Lavatorio de pies por parte de Jesús a los Apóstoles en la Ultima Cena


La autenticidad de ser cristiano se halla en la conexión e interrelación con la práctica de la fe y del amor mutuo; fe y amor son dos aspectos inseparables de un criterio único, que debe servir de referencia para descubrir su identidad y valorar su realización en la vida cotidiana.
En las páginas del N. T. el amor cristiano se esboza como el ideal y el signo distintivo de los dis­cípulos de Jesús. El amor es la base que sustenta la esencia cristiana: el que ama a sus hermanos y vive entregado en su servicio es un verdadero cristiano; muestra que ha entendido el seguimiento auténtico del Maestro de Nazaret que amó a los suyos hasta el fin, que por amor a la humanidad vino al mundo, se hizo voluntariamente Siervo de los siervos, hasta el acto supremo de dar su vida como cordero sacrificial y víctima propiciatoria. El que no ama vive muerto; quien no tiene amor permanece en la muerte y no puede tenerse por cristiano, de ningún modo entra en el discipulado de Cristo.
El Sumo Pontífice Benedicto XVI, en su carta encíclica Deus charitas est, dice:
1. «Dios es amor, y quien permanece en el amor permanece en Dios y Dios en él» (1 Jn 4, 16). Estas palabras de la Primera carta de Juan expresan con claridad meridiana el corazón de la fe cristiana: la imagen cristiana de Dios y también la consiguiente imagen del hombre y de su camino.
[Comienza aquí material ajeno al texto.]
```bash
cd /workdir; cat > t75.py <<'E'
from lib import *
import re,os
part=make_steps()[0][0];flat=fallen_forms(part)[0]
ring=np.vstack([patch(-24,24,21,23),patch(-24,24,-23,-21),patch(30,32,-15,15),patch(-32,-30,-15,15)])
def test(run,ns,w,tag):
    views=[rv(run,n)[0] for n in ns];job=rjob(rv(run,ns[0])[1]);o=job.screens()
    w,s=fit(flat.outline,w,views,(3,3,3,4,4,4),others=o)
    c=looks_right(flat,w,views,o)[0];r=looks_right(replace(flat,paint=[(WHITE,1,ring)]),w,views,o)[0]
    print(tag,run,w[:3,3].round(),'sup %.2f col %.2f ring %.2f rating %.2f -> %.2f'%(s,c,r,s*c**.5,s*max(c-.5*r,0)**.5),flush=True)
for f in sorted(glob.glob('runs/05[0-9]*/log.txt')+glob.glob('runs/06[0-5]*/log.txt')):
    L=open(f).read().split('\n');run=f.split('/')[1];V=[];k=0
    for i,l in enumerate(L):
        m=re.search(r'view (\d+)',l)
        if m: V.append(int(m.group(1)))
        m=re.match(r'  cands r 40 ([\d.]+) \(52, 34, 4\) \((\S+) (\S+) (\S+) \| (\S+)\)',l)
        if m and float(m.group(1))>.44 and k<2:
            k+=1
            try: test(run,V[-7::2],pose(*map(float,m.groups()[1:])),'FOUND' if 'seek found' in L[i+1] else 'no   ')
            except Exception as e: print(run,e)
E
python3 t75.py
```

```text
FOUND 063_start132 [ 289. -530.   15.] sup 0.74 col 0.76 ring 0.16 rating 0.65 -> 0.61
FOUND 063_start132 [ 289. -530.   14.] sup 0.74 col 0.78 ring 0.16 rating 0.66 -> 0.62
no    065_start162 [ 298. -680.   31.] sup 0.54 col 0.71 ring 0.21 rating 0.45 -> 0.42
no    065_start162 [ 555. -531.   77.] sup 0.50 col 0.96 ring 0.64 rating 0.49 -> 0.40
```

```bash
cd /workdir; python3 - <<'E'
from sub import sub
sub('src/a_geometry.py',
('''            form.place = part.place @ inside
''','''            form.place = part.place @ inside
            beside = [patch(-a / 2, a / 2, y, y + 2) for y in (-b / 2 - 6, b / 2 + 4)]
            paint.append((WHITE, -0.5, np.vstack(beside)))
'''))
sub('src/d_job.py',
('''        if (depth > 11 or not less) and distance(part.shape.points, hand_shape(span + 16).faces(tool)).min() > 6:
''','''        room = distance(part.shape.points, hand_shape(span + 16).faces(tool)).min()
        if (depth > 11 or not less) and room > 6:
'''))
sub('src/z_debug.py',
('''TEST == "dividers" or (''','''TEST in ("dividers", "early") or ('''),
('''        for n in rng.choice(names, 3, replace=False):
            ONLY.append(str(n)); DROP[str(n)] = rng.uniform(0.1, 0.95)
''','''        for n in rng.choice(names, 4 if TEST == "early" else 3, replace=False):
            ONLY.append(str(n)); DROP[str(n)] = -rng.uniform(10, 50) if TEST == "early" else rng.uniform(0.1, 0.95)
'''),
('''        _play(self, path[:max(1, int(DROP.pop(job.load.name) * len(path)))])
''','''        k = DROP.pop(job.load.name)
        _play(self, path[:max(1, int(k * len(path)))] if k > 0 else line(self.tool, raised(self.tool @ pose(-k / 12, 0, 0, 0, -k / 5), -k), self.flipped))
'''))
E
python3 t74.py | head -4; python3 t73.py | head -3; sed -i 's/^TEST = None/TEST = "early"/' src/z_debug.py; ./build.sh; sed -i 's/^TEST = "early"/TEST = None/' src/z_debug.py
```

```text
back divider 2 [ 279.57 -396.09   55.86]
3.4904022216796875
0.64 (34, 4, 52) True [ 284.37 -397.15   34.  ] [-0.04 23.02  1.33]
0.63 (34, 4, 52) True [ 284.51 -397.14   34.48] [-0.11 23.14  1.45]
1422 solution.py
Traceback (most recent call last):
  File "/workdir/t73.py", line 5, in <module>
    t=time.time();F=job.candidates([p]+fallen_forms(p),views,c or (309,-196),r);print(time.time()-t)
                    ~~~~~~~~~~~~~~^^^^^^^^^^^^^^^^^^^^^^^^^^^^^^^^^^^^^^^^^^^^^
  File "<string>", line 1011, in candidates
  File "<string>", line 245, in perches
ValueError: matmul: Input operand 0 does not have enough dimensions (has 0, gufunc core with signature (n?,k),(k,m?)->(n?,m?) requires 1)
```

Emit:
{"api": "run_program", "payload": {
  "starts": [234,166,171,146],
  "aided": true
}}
Además, en este mismo versículo, Juan nos ofrece, por así decir, una formulación sintética de la existencia cristiana: «Nosotros hemos conocido el amor que Dios nos tiene y hemos creído en él».
Hemos creído en el amor de Dios: así puede expresar el cristiano la opción fundamental de su vida. No se comienza a ser cristiano por una decisión ética o una gran idea, sino por el encuentro con un acontecimiento, con una Persona, que da un nuevo horizonte a la vida y, con ello, una orientación decisiva. En su Evangelio, Juan había expresado este acontecimiento con las siguientes palabras: «Tanto amó Dios al mundo, que entregó a su Hijo Único, para que todos los que creen en él tengan vida eterna» (cf. 3, 16). La fe cristiana, poniendo el amor en el centro, ha asumido lo que era el núcleo de la fe de Israel, dándole al mismo tiempo una nueva profundidad y amplitud. En efecto, el israelita creyente reza cada día con las palabras del Libro del Deuteronomio que, como bien sabe, compendian el núcleo de su existencia: «Escucha, Israel: El Señor nuestro Dios es solamente uno. Amarás al Señor con todo el corazón, con toda el alma, con todas las fuerzas» (6, 4-5). Jesús, haciendo de ambos un único precepto, ha unido este mandamiento del amor a Dios con el del amor al prójimo, contenido en el Libro del Levítico: «Amarás a tu prójimo como a ti mismo» (19, 18; cf. Mc 12, 29- 31).
Y, puesto que es Dios quien nos ha amado primero (cf. 1 Jn 4, 10), ahora el amor ya no es sólo un «mandamiento», sino la respuesta al don del amor, con el cual viene a nuestro encuentro.En un mundo en el cual a veces se relaciona el nombre de Dios con la venganza o incluso con la obligación del odio y la violencia, éste es un mensaje de gran actualidad y con un significado muy concreto.

El amor más grande

La doctrina de Jesucristo se centra toda en el amor: “Amaos, como yo os he amado”. Exige el amor más grande, “como yo” significa captar y asimilar el amor de Jesucristo, amar en el grado sumo, el de entregar la propia vida en sacrificio oferente. Exhorta a los discípulos a una vida de amor grande y concreto, en una meta muy alta; han de amar, pero de un modo semejante al suyo. Todas sus palabras en el discurso de la úl­tima cena van dirigidas a inculcarles, con su vibrante exhortación, el amor.
Desde el principio, en el fondo de sus sermones, Jesús insta a sus discípulos a poner en práctica esta enseñanza en su comunidad, durante su ausencia; por eso les dice: "Os doy un mandamiento nuevo: que os améis unos a otros. Que como yo os he amado, así también os améis unos a otros. En esto reconocerán todos que sois mis discípulos, en que os amáis unos a otros" (Jn 13,34). Este precepto del amor es el llamado "Man­damiento Nuevo", ya que nunca se había exigido nada semejante antes de la venida de Cristo. Realmente, Jesús exige a sus discípulos el amor más grande, que se amen hasta el signo supremo de hacer donación de su propia vida, como lo hizo él (Jn 13,1ss); sin duda alguna, nadie tiene un amor más grande que el que ofrece su vida por el amigo (Jn 15,13).
El precepto fundamental, el único punto, la única regla que hay que retener y practicar es el AMOR. “Ama y haz lo que quieras”, decía S. Agustín. Nuestro cristianismo es la religión más sencilla y la más concreta, porque se reduce sólo a un mandamiento:

Un mandamiento nuevo os doy, que os améis los unos a los otros. Como yo os amé, así también vosotros amaos mutuamente. En esto reconocerán que sois mis discípulos, si os amáis los unos a los otros” (Jn 13,34-35).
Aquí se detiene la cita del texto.